Point the GTMContainerID at the sGTM container, and configure your GTM admin to route the loader and beacons through the custom subdomain. See Google's sGTM documentation for the DNS and deployment side.

Common CSP pitfalls

Three mistakes come up often. All of them surface as console errors in the browser's devtools.

  • Refused to execute inline script. GTM needs script-src 'unsafe-inline' and script-src-attr 'unsafe-inline'. Piko's defaults exclude both, so a plain WithPikoDefaults() plus host allowlists does not work for GTM. Build the policy from scratch.
  • Refused to connect to .... A tag configured in GTM tries to send a beacon to a domain not in connect-src. The browser tells you which host. Add it and redeploy.
  • Refused to load the image .... Tracking pixels come from varied hosts. The ImgSrc(piko.CSPSelf, piko.CSPData, piko.CSPBlob, piko.CSPHTTPS) block covers most cases by allowing any HTTPS image. Lock this down further if the project's policy demands it.

After every change, ship to a staging environment, open devtools, and refresh the page. CSP violations print in red and the affected feature silently fails. Every red line is a lead on what to allow.

Privacy controls

piko.AnalyticsConfig exposes two fields that shape what leaves the browser:

piko.AnalyticsConfig{
    TrackingIDs:     []string{"G-XXXXXXXXXX"},
    AnonymiseIP:     true,   // strips the last octet of IPv4 addresses before sending
    DisablePageView: false,  // suppresses the automatic page_view event on every navigation
}

AnonymiseIP: true is a GDPR-friendly default. DisablePageView: true helps when a single-page-app navigates between client-side routes faster than the page-view event needs to fire. The application then emits a single custom event per logical screen.

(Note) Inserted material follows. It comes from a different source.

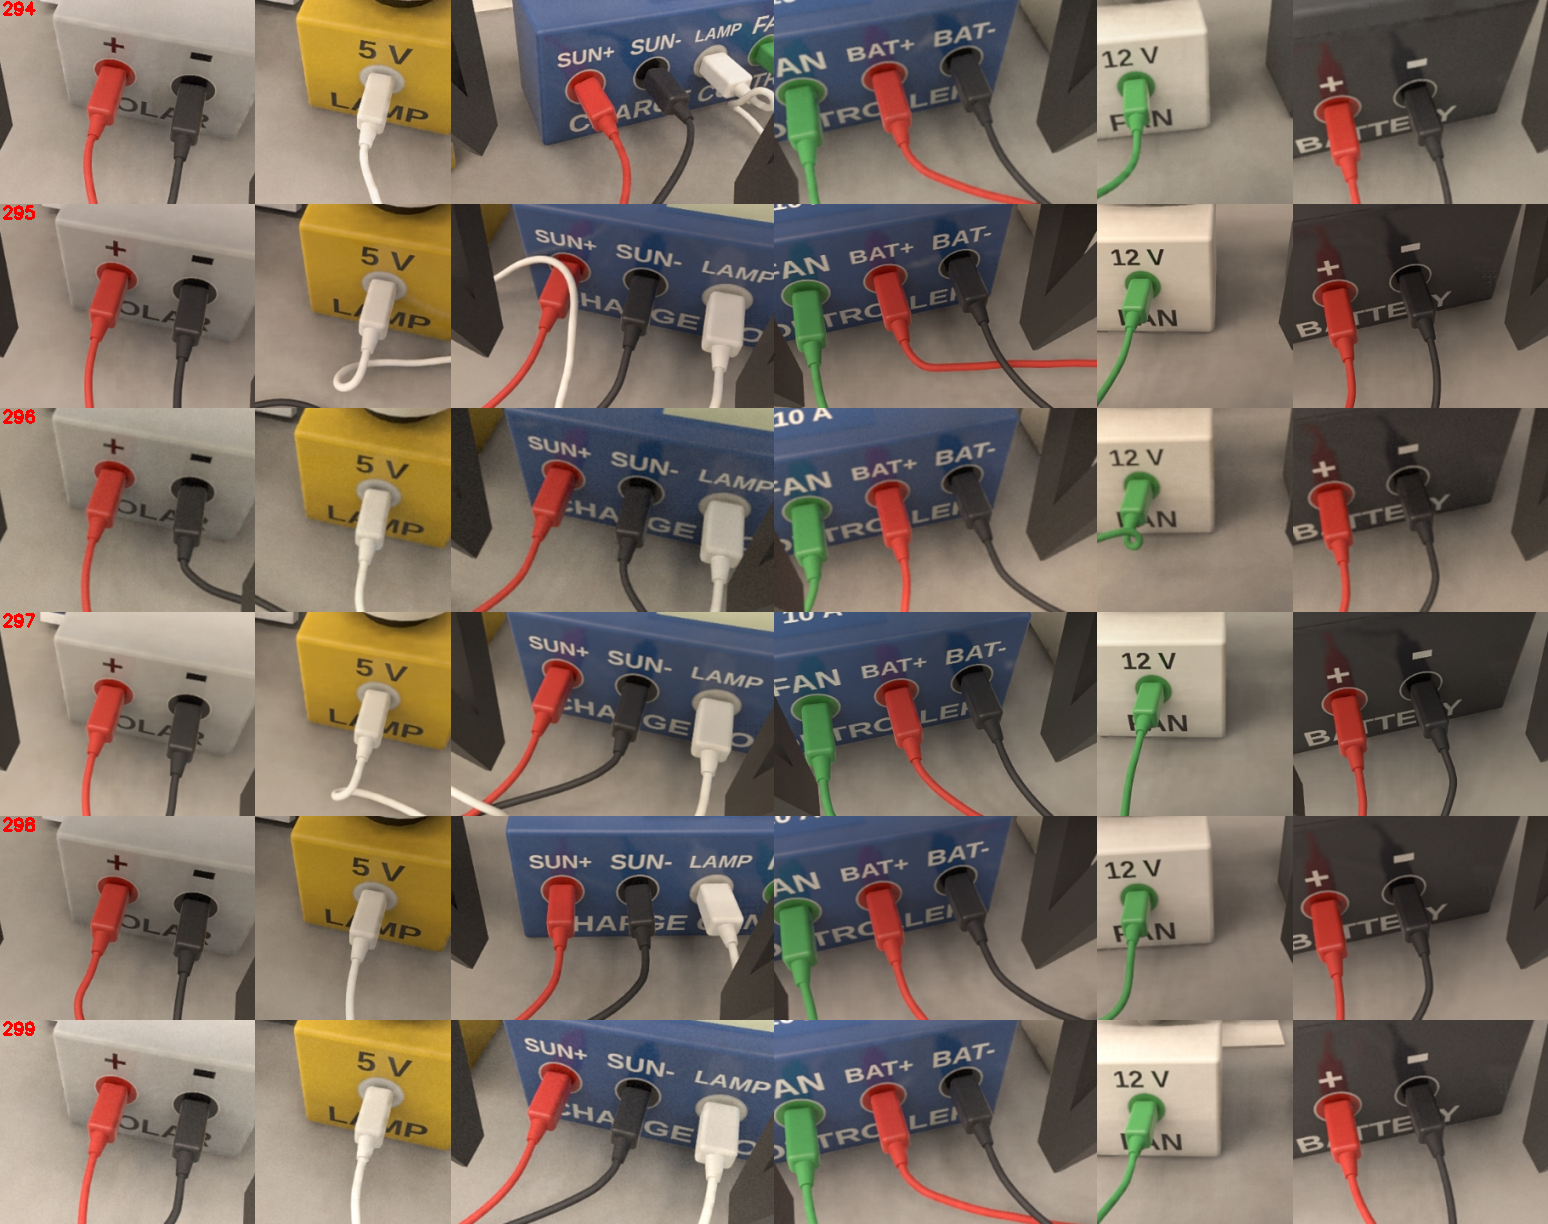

For the full field surface, including DebugMode and the list of automatic events (page_view, piko_action, piko_error), see frontend analytics reference.

Emit custom events

From any PK or PKC template, call the runtime helper:

piko.analytics.track("checkout_started", {
    cart_value: 4999,
    currency: "GBP",
});

The event reaches GA4 (direct) or lands in the dataLayer (GTM), where marketing tags pick it up.

From a Go action, the backend collector path is a better fit:

piko.TrackAnalyticsEvent(a.Ctx(), &piko.AnalyticsEvent{
    Type: piko.EventCustom,
    Name: "checkout_completed",
})

The two channels cover different cases. See about analytics for the frontend-versus-backend split and when to reach for each.